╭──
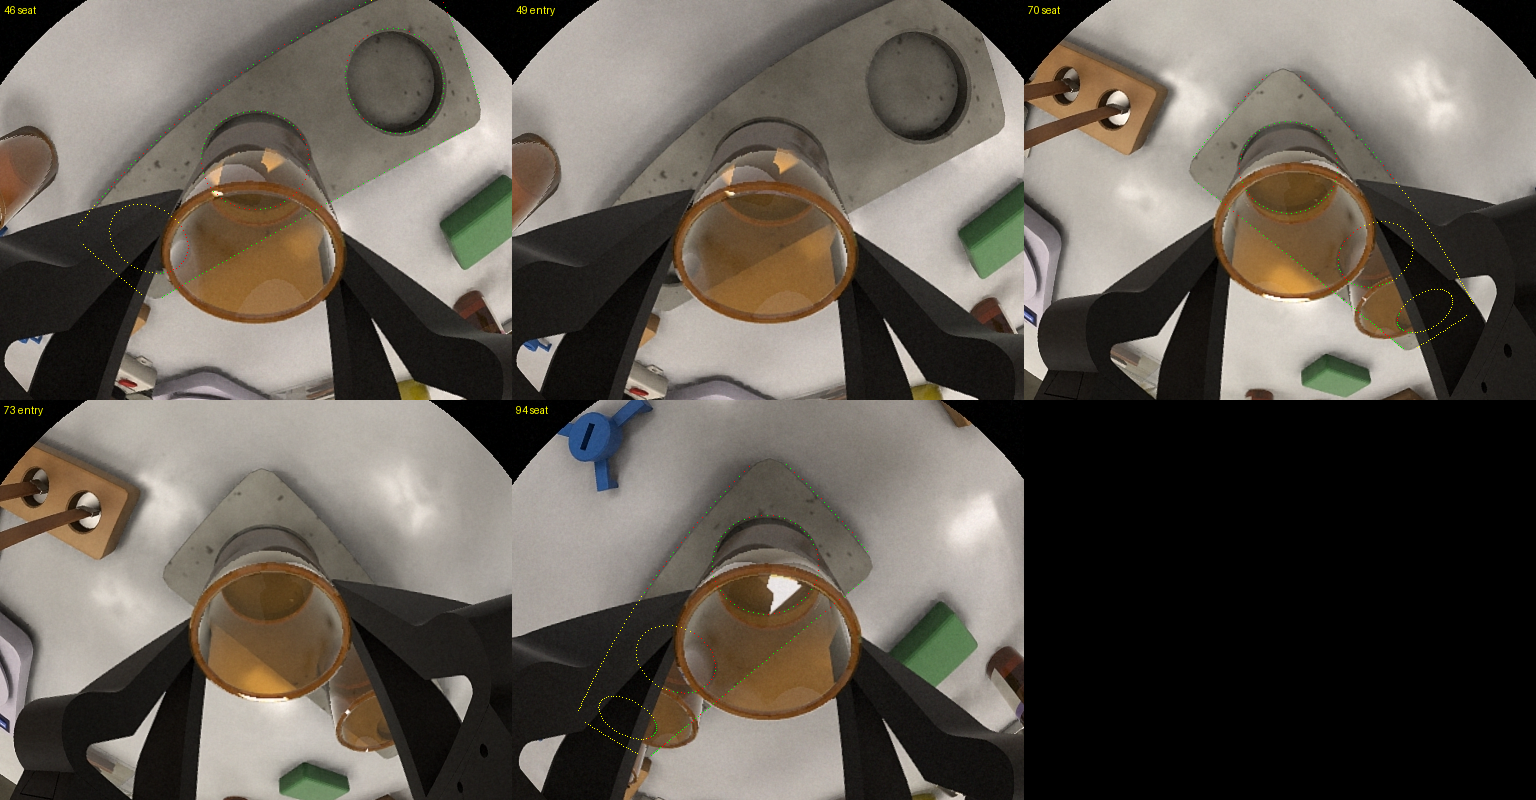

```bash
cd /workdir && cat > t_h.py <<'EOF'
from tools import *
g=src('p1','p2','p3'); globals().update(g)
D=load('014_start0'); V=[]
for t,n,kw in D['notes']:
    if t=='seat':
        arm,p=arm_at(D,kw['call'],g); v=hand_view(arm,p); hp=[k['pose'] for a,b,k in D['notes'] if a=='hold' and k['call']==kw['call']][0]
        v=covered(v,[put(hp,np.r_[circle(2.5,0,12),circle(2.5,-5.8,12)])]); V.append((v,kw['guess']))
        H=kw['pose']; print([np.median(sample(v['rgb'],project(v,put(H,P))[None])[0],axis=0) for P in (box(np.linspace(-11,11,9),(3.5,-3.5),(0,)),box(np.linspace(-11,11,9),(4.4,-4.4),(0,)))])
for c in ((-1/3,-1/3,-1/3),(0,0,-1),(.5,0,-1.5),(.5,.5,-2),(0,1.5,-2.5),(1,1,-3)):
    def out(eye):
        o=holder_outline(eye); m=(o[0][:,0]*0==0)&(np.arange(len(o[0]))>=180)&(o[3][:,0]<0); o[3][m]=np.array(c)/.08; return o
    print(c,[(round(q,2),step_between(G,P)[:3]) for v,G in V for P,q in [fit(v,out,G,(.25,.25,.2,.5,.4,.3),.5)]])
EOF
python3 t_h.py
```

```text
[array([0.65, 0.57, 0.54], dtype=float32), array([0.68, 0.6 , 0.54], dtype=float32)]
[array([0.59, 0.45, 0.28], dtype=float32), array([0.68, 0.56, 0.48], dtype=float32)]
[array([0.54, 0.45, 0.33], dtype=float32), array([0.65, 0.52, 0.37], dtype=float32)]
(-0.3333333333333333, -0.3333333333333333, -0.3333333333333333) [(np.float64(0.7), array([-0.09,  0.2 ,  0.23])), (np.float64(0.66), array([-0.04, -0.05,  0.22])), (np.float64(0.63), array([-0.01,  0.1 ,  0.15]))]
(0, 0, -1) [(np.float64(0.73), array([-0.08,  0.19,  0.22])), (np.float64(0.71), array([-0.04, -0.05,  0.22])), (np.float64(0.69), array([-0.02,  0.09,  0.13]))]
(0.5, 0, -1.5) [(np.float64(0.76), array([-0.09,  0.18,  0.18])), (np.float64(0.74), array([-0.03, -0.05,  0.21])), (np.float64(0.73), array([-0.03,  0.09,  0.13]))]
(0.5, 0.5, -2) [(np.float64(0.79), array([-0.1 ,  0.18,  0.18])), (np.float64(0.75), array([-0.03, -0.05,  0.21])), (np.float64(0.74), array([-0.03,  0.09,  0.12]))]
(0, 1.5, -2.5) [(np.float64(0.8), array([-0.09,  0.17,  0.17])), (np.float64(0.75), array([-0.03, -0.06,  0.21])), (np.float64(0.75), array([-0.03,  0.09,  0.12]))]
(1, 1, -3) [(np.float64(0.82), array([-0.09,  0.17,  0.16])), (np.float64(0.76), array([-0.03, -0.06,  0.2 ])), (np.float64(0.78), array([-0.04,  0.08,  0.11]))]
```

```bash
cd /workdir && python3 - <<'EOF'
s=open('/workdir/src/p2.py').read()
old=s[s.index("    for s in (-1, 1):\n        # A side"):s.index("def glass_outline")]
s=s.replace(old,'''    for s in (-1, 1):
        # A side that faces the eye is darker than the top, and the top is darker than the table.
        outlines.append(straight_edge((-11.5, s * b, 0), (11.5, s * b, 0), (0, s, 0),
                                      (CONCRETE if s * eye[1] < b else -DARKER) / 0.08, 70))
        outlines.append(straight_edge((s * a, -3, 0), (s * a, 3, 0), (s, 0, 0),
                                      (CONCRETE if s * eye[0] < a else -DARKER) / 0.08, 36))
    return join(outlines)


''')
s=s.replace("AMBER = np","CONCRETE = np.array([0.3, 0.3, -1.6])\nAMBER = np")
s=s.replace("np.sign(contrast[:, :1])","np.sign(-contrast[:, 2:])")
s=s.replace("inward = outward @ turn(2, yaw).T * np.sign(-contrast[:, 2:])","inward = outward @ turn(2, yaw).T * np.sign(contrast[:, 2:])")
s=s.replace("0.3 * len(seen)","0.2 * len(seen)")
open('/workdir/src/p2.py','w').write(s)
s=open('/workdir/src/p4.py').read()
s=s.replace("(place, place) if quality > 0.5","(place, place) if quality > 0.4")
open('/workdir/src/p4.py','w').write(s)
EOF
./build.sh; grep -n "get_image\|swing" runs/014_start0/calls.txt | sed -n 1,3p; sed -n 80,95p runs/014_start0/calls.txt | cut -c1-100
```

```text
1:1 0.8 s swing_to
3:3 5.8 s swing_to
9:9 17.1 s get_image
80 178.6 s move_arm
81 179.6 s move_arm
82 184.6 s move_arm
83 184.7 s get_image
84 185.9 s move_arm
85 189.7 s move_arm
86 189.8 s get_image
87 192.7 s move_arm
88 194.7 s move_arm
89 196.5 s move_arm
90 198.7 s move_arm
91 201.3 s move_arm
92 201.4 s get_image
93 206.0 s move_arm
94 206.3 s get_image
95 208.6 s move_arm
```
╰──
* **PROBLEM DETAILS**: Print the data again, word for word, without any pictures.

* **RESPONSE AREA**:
```bash
cd /workdir && cat > t_h.py <<'EOF'
from tools import *
g=src('p1','p2','p3'); globals().update(g)
D=load('014_start0'); V=[]
for t,n,kw in D['notes']:
    if t=='seat':
        arm,p=arm_at(D,kw['call'],g); v=hand_view(arm,p); hp=[k['pose'] for a,b,k in D['notes'] if a=='hold' and k['call']==kw['call']][0]
        v=covered(v,[put(hp,np.r_[circle(2.5,0,12),circle(2.5,-5.8,12)])]); V.append((v,kw['guess']))
        H=kw['pose']; print([np.median(sample(v['rgb'],project(v,put(H,P))[None])[0],axis=0) for P in (box(np.linspace(-11,11,9),(3.5,-3.5),(0,)),box(np.linspace(-11,11,9),(4.4,-4.4),(0,)))])
for c in ((-1/3,-1/3,-1/3),(0,0,-1),(.5,0,-1.5),(.5,.5,-2),(0,1.5,-2.5),(1,1,-3)):
    def out(eye):
        o=holder_outline(eye); m=(o[0][:,0]*0==0)&(np.arange(len(o[0]))>=180)&(o[3][:,0]<0); o[3][m]=np.array(c)/.08; return o
    print(c,[(round(q,2),step_between(G,P)[:3]) for v,G in V for P,q in [fit(v,out,G,(.25,.25,.2,.5,.4,.3),.5)]])
EOF
python3 t_h.py
```

```text
[array([0.65, 0.57, 0.54], dtype=float32), array([0.68, 0.6 , 0.54], dtype=float32)]
[array([0.59, 0.45, 0.28], dtype=float32), array([0.68, 0.56, 0.48], dtype=float32)]
[array([0.54, 0.45, 0.33], dtype=float32), array([0.65, 0.52, 0.37], dtype=float32)]
(-0.3333333333333333, -0.3333333333333333, -0.3333333333333333) [(np.float64(0.7), array([-0.09,  0.2 ,  0.23])), (np.float64(0.66), array([-0.04, -0.05,  0.22])), (np.float64(0.63), array([-0.01,  0.1 ,  0.15]))]
(0, 0, -1) [(np.float64(0.73), array([-0.08,  0.19,  0.22])), (np.float64(0.71), array([-0.04, -0.05,  0.22])), (np.float64(0.69), array([-0.02,  0.09,  0.13]))]
(0.5, 0, -1.5) [(np.float64(0.76), array([-0.09,  0.18,  0.18])), (np.float64(0.74), array([-0.03, -0.05,  0.21])), (np.float64(0.73), array([-0.03,  0.09,  0.13]))]
(0.5, 0.5, -2) [(np.float64(0.79), array([-0.1 ,  0.18,  0.18])), (np.float64(0.75), array([-0.03, -0.05,  0.21])), (np.float64(0.74), array([-0.03,  0.09,  0.12]))]
(0, 1.5, -2.5) [(np.float64(0.8), array([-0.09,  0.17,  0.17])), (np.float64(0.75), array([-0.03, -0.06,  0.21])), (np.float64(0.75), array([-0.03,  0.09,  0.12]))]
(1, 1, -3) [(np.float64(0.82), array([-0.09,  0.17,  0.16])), (np.float64(0.76), array([-0.03, -0.06,  0.2 ])), (np.float64(0.78), array([-0.04,  0.08,  0.11]))]
```

```bash
cd /workdir && python3 - <<'EOF'
s=open('/workdir/src/p2.py').read()
old=s[s.index("    for s in (-1, 1):\n        # A side"):s.index("def glass_outline")]
s=s.replace(old,'''    for s in (-1, 1):
        # A side that faces the eye is darker than the top, and the top is darker than the table.
        outlines.append(straight_edge((-11.5, s * b, 0), (11.5, s * b, 0), (0, s, 0),
                                      (CONCRETE if s * eye[1] < b else -DARKER) / 0.08, 70))
        outlines.append(straight_edge((s * a, -3, 0), (s * a, 3, 0), (s, 0, 0),
                                      (CONCRETE if s * eye[0] < a else -DARKER) / 0.08, 36))
    return join(outlines)


''')
s=s.replace("AMBER = np","CONCRETE = np.array([0.3, 0.3, -1.6])\nAMBER = np")
s=s.replace("np.sign(contrast[:, :1])","np.sign(-contrast[:, 2:])")
s=s.replace("inward = outward @ turn(2, yaw).T * np.sign(-contrast[:, 2:])","inward = outward @ turn(2, yaw).T * np.sign(contrast[:, 2:])")
s=s.replace("0.3 * len(seen)","0.2 * len(seen)")
open('/workdir/src/p2.py','w').write(s)
s=open('/workdir/src/p4.py').read()
s=s.replace("(place, place) if quality > 0.5","(place, place) if quality > 0.4")
open('/workdir/src/p4.py','w').write(s)
EOF
./build.sh; grep -n "get_image\|swing" runs/014_start0/calls.txt | sed -n 1,3p; sed -n 80,95p runs/014_start0/calls.txt | cut -c1-100
```

```text
1:1 0.8 s swing_to
3:3 5.8 s swing_to
9:9 17.1 s get_image
80 178.6 s move_arm
81 179.6 s move_arm
82 184.6 s move_arm
83 184.7 s get_image
84 185.9 s move_arm
85 189.7 s move_arm
86 189.8 s get_image
87 192.7 s move_arm
88 194.7 s move_arm
89 196.5 s move_arm
90 198.7 s move_arm
91 201.3 s move_arm
92 201.4 s get_image
93 206.0 s move_arm
94 206.3 s get_image
95 208.6 s move_arm
```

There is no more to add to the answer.